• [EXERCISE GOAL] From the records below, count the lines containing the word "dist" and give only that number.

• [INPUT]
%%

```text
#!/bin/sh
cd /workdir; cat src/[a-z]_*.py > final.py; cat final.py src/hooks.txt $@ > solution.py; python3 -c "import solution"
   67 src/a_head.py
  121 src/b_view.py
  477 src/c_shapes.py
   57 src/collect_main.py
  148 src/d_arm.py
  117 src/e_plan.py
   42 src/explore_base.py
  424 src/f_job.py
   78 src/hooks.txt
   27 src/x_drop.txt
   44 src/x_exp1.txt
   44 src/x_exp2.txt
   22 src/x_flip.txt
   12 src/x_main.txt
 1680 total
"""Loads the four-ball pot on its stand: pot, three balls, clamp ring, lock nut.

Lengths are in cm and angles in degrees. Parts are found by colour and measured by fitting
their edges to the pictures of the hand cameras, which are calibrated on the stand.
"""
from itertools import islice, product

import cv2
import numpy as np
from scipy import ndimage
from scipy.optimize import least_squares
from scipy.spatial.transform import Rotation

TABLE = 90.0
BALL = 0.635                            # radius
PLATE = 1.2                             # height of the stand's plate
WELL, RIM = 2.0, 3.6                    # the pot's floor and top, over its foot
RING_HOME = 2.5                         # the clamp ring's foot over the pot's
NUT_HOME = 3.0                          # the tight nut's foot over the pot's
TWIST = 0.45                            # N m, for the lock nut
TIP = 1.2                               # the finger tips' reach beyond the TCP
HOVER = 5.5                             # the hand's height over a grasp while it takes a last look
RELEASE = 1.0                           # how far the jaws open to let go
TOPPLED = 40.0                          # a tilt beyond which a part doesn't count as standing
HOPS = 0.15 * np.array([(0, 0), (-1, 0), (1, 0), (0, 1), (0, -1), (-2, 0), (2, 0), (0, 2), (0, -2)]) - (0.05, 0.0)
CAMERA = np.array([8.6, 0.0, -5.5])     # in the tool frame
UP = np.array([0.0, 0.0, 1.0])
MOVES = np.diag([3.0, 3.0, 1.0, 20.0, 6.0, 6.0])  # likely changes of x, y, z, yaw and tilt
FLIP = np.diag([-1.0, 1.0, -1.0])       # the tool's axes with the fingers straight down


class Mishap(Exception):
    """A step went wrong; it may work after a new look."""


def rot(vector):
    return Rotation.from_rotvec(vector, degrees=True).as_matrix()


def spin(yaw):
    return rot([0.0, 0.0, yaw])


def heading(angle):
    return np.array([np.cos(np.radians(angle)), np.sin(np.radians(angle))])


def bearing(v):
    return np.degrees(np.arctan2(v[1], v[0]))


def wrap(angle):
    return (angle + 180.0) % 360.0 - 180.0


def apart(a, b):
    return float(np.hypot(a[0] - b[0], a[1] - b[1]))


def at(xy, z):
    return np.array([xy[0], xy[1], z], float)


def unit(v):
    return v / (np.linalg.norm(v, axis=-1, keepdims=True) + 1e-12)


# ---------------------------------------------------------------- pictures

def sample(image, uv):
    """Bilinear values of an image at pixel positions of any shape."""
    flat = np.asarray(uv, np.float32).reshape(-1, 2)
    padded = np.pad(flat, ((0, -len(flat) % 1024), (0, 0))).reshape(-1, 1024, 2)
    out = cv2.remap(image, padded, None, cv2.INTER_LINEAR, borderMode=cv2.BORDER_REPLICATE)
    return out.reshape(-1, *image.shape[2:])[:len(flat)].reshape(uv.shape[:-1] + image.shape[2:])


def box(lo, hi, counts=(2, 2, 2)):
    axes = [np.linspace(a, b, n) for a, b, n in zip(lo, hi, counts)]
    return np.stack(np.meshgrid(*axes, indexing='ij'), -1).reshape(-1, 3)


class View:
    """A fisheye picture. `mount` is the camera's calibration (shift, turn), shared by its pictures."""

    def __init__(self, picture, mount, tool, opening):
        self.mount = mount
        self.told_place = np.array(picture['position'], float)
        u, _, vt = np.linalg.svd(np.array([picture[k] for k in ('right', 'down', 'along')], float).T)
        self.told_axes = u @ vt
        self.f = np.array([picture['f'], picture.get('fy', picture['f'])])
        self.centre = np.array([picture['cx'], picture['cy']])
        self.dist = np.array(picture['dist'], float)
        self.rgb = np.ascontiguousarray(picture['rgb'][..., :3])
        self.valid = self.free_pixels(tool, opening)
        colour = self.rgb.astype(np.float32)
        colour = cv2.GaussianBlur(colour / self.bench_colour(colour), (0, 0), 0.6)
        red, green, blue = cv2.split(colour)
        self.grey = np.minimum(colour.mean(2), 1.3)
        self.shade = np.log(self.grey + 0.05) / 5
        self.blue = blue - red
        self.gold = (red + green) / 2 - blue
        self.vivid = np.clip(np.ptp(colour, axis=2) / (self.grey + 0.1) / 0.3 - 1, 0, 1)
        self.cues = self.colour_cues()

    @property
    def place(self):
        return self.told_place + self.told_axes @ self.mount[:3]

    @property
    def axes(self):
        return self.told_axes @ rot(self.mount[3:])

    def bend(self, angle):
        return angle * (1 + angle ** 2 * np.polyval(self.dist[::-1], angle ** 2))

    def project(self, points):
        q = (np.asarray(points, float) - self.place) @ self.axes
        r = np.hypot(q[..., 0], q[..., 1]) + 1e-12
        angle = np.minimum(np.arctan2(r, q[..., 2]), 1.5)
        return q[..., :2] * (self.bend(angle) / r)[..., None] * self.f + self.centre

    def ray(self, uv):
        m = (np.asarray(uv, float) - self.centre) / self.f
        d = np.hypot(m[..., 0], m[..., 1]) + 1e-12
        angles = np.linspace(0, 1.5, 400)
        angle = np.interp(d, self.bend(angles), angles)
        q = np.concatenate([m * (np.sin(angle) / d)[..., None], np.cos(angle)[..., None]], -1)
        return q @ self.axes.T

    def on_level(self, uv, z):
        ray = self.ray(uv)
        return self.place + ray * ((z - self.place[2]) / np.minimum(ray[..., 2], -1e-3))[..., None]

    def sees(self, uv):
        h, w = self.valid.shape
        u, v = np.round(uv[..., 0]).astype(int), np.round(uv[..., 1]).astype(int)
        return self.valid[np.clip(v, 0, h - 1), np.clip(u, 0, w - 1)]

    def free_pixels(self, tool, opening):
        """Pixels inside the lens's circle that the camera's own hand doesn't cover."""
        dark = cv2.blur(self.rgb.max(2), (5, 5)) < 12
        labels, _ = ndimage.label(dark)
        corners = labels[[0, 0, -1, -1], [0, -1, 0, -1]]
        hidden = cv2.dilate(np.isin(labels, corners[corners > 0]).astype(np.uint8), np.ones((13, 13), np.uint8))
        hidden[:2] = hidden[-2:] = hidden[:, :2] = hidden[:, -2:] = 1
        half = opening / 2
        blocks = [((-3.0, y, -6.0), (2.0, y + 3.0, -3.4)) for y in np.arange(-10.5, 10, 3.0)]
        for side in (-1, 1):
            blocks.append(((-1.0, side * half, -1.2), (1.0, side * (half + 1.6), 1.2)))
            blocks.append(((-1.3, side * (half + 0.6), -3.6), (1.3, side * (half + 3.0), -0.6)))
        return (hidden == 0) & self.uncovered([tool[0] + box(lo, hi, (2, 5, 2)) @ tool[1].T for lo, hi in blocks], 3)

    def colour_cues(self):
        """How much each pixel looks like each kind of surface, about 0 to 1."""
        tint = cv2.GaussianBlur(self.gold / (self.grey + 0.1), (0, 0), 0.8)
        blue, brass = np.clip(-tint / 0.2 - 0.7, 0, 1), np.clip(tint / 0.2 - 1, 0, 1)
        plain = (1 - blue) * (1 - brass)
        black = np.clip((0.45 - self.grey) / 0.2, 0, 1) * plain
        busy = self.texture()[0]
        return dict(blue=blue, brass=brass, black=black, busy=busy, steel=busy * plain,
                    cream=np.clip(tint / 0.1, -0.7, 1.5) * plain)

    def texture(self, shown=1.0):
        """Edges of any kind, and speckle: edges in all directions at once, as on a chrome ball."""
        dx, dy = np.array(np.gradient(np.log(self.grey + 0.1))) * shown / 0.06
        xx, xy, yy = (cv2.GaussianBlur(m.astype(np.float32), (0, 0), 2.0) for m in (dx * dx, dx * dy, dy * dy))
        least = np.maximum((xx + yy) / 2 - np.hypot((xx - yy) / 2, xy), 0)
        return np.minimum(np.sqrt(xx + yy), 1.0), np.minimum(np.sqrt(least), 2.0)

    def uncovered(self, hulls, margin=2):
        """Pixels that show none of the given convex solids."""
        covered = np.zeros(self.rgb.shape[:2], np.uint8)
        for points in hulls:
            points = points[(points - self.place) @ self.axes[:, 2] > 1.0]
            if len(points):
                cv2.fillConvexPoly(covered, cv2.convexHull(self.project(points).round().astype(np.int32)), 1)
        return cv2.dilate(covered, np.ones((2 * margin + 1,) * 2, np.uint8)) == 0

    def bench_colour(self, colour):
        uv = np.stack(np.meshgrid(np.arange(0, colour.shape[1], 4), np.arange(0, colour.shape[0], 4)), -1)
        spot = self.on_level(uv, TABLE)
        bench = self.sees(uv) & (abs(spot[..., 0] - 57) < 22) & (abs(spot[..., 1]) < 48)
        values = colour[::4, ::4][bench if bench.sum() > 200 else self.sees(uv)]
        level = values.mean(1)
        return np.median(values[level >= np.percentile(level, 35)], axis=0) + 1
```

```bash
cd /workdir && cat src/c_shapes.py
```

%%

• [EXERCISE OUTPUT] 2